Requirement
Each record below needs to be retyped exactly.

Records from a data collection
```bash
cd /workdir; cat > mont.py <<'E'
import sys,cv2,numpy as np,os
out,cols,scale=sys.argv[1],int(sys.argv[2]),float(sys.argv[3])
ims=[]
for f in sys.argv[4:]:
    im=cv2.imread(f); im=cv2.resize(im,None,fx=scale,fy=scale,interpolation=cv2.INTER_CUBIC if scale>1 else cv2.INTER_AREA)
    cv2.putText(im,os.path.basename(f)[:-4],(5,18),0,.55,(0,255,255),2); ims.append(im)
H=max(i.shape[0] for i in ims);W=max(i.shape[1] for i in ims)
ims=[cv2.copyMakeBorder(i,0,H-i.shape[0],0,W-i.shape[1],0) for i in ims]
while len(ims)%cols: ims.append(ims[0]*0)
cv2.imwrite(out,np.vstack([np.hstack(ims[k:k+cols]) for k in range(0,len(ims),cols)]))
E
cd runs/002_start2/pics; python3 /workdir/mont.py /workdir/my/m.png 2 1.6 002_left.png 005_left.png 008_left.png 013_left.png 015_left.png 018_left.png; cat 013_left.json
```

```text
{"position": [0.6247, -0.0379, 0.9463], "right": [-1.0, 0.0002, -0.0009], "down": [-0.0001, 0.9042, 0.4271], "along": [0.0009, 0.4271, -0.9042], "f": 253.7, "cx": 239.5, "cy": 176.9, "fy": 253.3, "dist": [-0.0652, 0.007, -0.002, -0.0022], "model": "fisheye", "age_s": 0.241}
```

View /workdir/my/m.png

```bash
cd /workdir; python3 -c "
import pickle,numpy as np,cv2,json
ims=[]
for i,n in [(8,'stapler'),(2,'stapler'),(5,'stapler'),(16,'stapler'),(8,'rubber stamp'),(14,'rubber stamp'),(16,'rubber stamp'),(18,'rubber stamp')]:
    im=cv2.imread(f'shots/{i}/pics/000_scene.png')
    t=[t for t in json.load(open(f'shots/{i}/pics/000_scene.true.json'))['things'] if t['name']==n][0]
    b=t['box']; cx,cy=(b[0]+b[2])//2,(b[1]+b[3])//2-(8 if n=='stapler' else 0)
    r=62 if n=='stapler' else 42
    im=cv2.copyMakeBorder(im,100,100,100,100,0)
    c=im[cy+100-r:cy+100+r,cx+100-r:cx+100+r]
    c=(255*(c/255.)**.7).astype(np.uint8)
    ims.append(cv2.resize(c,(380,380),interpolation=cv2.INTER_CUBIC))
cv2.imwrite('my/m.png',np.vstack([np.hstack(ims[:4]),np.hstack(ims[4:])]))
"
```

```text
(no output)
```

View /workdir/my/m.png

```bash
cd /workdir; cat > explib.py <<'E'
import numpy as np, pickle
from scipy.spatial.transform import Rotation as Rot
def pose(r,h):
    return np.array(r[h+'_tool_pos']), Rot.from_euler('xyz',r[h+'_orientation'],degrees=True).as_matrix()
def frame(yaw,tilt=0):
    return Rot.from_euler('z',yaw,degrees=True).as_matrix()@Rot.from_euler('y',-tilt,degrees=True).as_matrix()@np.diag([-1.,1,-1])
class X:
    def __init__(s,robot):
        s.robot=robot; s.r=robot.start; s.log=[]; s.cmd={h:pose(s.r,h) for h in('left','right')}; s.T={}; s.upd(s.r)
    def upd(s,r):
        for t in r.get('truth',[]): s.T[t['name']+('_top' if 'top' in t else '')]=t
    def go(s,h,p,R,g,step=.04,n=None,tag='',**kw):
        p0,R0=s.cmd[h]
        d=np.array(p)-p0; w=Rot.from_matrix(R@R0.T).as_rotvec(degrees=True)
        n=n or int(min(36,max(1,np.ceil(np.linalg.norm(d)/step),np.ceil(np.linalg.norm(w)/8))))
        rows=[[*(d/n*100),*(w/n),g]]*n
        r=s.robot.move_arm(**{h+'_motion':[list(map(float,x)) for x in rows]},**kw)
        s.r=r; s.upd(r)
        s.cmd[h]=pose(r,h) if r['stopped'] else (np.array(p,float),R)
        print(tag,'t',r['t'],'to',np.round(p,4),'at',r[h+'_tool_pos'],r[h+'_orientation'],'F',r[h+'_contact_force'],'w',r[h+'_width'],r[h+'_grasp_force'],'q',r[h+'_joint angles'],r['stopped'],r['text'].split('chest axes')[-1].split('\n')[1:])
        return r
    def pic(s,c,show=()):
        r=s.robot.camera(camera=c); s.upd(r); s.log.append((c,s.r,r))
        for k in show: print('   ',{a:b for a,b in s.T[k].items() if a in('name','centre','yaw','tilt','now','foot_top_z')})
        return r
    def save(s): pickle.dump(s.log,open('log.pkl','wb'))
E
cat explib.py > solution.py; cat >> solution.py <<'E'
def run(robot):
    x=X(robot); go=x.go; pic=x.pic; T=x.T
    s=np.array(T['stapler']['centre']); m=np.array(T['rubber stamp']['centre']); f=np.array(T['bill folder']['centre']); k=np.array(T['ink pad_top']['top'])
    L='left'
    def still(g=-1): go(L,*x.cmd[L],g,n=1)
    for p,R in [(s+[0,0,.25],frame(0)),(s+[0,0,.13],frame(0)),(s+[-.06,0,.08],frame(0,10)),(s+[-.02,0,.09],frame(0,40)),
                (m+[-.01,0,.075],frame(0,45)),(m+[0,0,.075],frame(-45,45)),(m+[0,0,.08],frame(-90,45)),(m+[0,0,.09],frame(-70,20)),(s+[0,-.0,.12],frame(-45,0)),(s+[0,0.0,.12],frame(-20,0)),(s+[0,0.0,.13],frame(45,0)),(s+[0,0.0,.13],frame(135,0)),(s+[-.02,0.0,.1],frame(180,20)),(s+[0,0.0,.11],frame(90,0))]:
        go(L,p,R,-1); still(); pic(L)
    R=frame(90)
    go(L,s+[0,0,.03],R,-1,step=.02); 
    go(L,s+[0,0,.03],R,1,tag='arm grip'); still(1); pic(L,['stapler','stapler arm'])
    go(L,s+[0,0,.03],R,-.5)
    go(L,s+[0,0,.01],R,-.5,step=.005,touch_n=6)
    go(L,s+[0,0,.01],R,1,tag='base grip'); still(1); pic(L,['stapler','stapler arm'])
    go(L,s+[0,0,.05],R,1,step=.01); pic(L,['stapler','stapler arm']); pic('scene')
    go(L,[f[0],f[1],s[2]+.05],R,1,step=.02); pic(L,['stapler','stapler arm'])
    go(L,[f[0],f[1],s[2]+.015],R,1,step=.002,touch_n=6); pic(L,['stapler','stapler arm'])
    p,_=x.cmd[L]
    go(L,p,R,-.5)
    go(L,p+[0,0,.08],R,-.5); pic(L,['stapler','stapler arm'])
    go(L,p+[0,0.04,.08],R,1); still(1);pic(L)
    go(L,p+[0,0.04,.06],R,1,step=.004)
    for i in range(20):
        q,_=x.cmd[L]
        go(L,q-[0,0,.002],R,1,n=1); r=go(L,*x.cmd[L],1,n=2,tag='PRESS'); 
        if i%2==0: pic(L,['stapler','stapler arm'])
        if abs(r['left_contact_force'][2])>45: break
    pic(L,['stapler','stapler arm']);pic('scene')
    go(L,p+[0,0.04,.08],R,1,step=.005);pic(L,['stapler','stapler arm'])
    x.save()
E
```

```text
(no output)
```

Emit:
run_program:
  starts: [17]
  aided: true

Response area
```bash
cd /workdir; cat > mont.py <<'E'
import sys,cv2,numpy as np,os
out,cols,scale=sys.argv[1],int(sys.argv[2]),float(sys.argv[3])
ims=[]
for f in sys.argv[4:]:
    im=cv2.imread(f); im=cv2.resize(im,None,fx=scale,fy=scale,interpolation=cv2.INTER_CUBIC if scale>1 else cv2.INTER_AREA)
    cv2.putText(im,os.path.basename(f)[:-4],(5,18),0,.55,(0,255,255),2); ims.append(im)
H=max(i.shape[0] for i in ims);W=max(i.shape[1] for i in ims)
ims=[cv2.copyMakeBorder(i,0,H-i.shape[0],0,W-i.shape[1],0) for i in ims]
while len(ims)%cols: ims.append(ims[0]*0)
cv2.imwrite(out,np.vstack([np.hstack(ims[k:k+cols]) for k in range(0,len(ims),cols)]))
E
cd runs/002_start2/pics; python3 /workdir/mont.py /workdir/my/m.png 2 1.6 002_left.png 005_left.png 008_left.png 013_left.png 015_left.png 018_left.png; cat 013_left.json
```

```text
{"position": [0.6247, -0.0379, 0.9463], "right": [-1.0, 0.0002, -0.0009], "down": [-0.0001, 0.9042, 0.4271], "along": [0.0009, 0.4271, -0.9042], "f": 253.7, "cx": 239.5, "cy": 176.9, "fy": 253.3, "dist": [-0.0652, 0.007, -0.002, -0.0022], "model": "fisheye", "age_s": 0.241}
```

View /workdir/my/m.png

```bash
cd /workdir; python3 -c "
import pickle,numpy as np,cv2,json
ims=[]
for i,n in [(8,'stapler'),(2,'stapler'),(5,'stapler'),(16,'stapler'),(8,'rubber stamp'),(14,'rubber stamp'),(16,'rubber stamp'),(18,'rubber stamp')]:
    im=cv2.imread(f'shots/{i}/pics/000_scene.png')
    t=[t for t in json.load(open(f'shots/{i}/pics/000_scene.true.json'))['things'] if t['name']==n][0]
    b=t['box']; cx,cy=(b[0]+b[2])//2,(b[1]+b[3])//2-(8 if n=='stapler' else 0)
    r=62 if n=='stapler' else 42
    im=cv2.copyMakeBorder(im,100,100,100,100,0)
    c=im[cy+100-r:cy+100+r,cx+100-r:cx+100+r]
    c=(255*(c/255.)**.7).astype(np.uint8)
    ims.append(cv2.resize(c,(380,380),interpolation=cv2.INTER_CUBIC))
cv2.imwrite('my/m.png',np.vstack([np.hstack(ims[:4]),np.hstack(ims[4:])]))
"
```

```text
(no output)
```

View /workdir/my/m.png

```bash
cd /workdir; cat > explib.py <<'E'
import numpy as np, pickle
from scipy.spatial.transform import Rotation as Rot
def pose(r,h):
    return np.array(r[h+'_tool_pos']), Rot.from_euler('xyz',r[h+'_orientation'],degrees=True).as_matrix()
def frame(yaw,tilt=0):
    return Rot.from_euler('z',yaw,degrees=True).as_matrix()@Rot.from_euler('y',-tilt,degrees=True).as_matrix()@np.diag([-1.,1,-1])
class X:
    def __init__(s,robot):
        s.robot=robot; s.r=robot.start; s.log=[]; s.cmd={h:pose(s.r,h) for h in('left','right')}; s.T={}; s.upd(s.r)
    def upd(s,r):
        for t in r.get('truth',[]): s.T[t['name']+('_top' if 'top' in t else '')]=t
    def go(s,h,p,R,g,step=.04,n=None,tag='',**kw):
        p0,R0=s.cmd[h]
        d=np.array(p)-p0; w=Rot.from_matrix(R@R0.T).as_rotvec(degrees=True)
        n=n or int(min(36,max(1,np.ceil(np.linalg.norm(d)/step),np.ceil(np.linalg.norm(w)/8))))
        rows=[[*(d/n*100),*(w/n),g]]*n
        r=s.robot.move_arm(**{h+'_motion':[list(map(float,x)) for x in rows]},**kw)
        s.r=r; s.upd(r)
        s.cmd[h]=pose(r,h) if r['stopped'] else (np.array(p,float),R)
        print(tag,'t',r['t'],'to',np.round(p,4),'at',r[h+'_tool_pos'],r[h+'_orientation'],'F',r[h+'_contact_force'],'w',r[h+'_width'],r[h+'_grasp_force'],'q',r[h+'_joint angles'],r['stopped'],r['text'].split('chest axes')[-1].split('\n')[1:])
        return r
    def pic(s,c,show=()):
        r=s.robot.camera(camera=c); s.upd(r); s.log.append((c,s.r,r))
        for k in show: print('   ',{a:b for a,b in s.T[k].items() if a in('name','centre','yaw','tilt','now','foot_top_z')})
        return r
    def save(s): pickle.dump(s.log,open('log.pkl','wb'))
E
cat explib.py > solution.py; cat >> solution.py <<'E'
def run(robot):
    x=X(robot); go=x.go; pic=x.pic; T=x.T
    s=np.array(T['stapler']['centre']); m=np.array(T['rubber stamp']['centre']); f=np.array(T['bill folder']['centre']); k=np.array(T['ink pad_top']['top'])
    L='left'
    def still(g=-1): go(L,*x.cmd[L],g,n=1)
    for p,R in [(s+[0,0,.25],frame(0)),(s+[0,0,.13],frame(0)),(s+[-.06,0,.08],frame(0,10)),(s+[-.02,0,.09],frame(0,40)),
                (m+[-.01,0,.075],frame(0,45)),(m+[0,0,.075],frame(-45,45)),(m+[0,0,.08],frame(-90,45)),(m+[0,0,.09],frame(-70,20)),(s+[0,-.0,.12],frame(-45,0)),(s+[0,0.0,.12],frame(-20,0)),(s+[0,0.0,.13],frame(45,0)),(s+[0,0.0,.13],frame(135,0)),(s+[-.02,0.0,.1],frame(180,20)),(s+[0,0.0,.11],frame(90,0))]:
        go(L,p,R,-1); still(); pic(L)
    R=frame(90)
    go(L,s+[0,0,.03],R,-1,step=.02); 
    go(L,s+[0,0,.03],R,1,tag='arm grip'); still(1); pic(L,['stapler','stapler arm'])
    go(L,s+[0,0,.03],R,-.5)
    go(L,s+[0,0,.01],R,-.5,step=.005,touch_n=6)
    go(L,s+[0,0,.01],R,1,tag='base grip'); still(1); pic(L,['stapler','stapler arm'])
    go(L,s+[0,0,.05],R,1,step=.01); pic(L,['stapler','stapler arm']); pic('scene')
    go(L,[f[0],f[1],s[2]+.05],R,1,step=.02); pic(L,['stapler','stapler arm'])
    go(L,[f[0],f[1],s[2]+.015],R,1,step=.002,touch_n=6); pic(L,['stapler','stapler arm'])
    p,_=x.cmd[L]
    go(L,p,R,-.5)
    go(L,p+[0,0,.08],R,-.5); pic(L,['stapler','stapler arm'])
    go(L,p+[0,0.04,.08],R,1); still(1);pic(L)
    go(L,p+[0,0.04,.06],R,1,step=.004)
    for i in range(20):
        q,_=x.cmd[L]
        go(L,q-[0,0,.002],R,1,n=1); r=go(L,*x.cmd[L],1,n=2,tag='PRESS'); 
        if i%2==0: pic(L,['stapler','stapler arm'])
        if abs(r['left_contact_force'][2])>45: break
    pic(L,['stapler','stapler arm']);pic('scene')
    go(L,p+[0,0.04,.08],R,1,step=.005);pic(L,['stapler','stapler arm'])
    x.save()
E
```

```text
(no output)
```

Emit:
run_program:
  starts: [17]
  aided: true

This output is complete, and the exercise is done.